Во Франции это называлось «Союз возвращения на родину». И еще: «советское полпредство». А после 1936 года — «Испания».
Помощь Испании была запрещена французским правительством. И в доме Цветаевой и Эфрона на эти темы — советское полпредство и Испания — всегда был наброшен некий флер секретности. Но у Марины Ивановны и не было никакого желания вдаваться в подробности.
Фанатическая преданность мужа «интересам отечества», вызывала ее недовольство и беспокойство. Она считала — и писала об этом своей чешской приятельнице Анне Тесковой, — что фанатизм и гуманизм существуют на разных полюсах, их никому не удается совместить. Супруги спорили — и оставались каждый при своем. И со временем Цветаева отступилась. Ибо в фундаменте их брака изначально лежал постулат терпимости к пути, избираемому другим.
Влияние отца на детей — вот что больше другого беспокоило Цветаеву. Ей страстно хотелось уберечь сына и дочь от этой заразы — флюидов фанатизма.
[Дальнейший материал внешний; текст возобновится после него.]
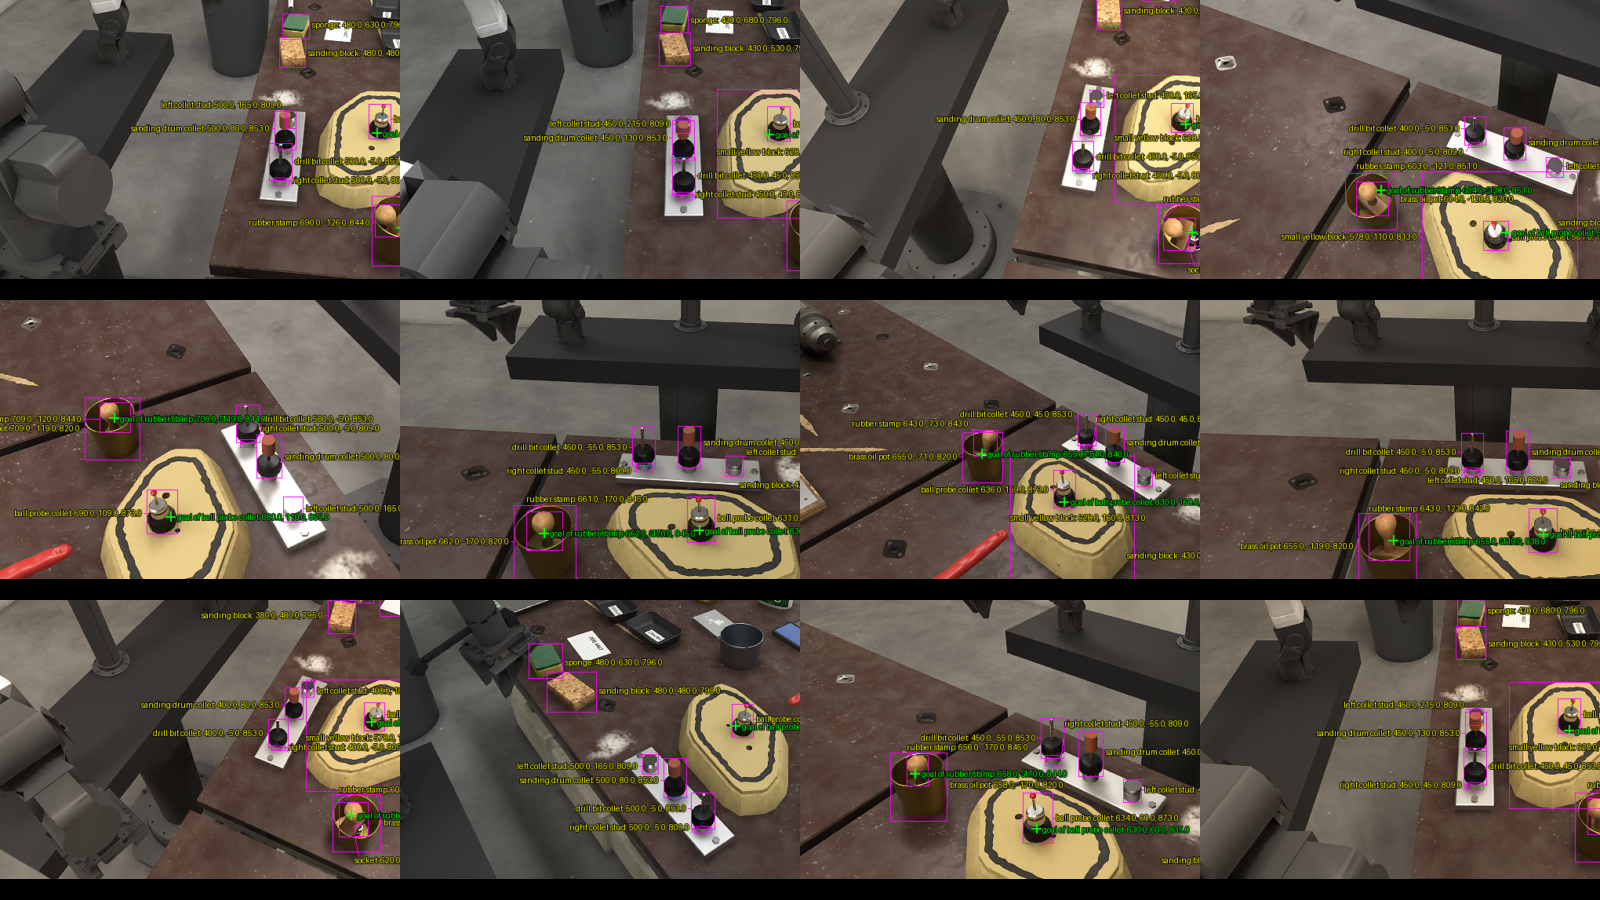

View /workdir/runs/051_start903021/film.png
Но после внезапного бегства Сергея Яковлевича из Франции у нее уже не оставалось возможности сохранять независимую позицию. Муж фактически сдал ее на руки своим «покровителям» (хозяевам!). Отныне только через них она могла поддерживать связь с Сергеем Яковлевичем: посылать ему и получать от него письма. Те же люди, скорее всего, продиктовали ей переезд из Ванва — сначала в одну маленькую гостиничку в Исси-ле-Мулино, потом в отель «Иннова» на бульваре Пастер в Париже.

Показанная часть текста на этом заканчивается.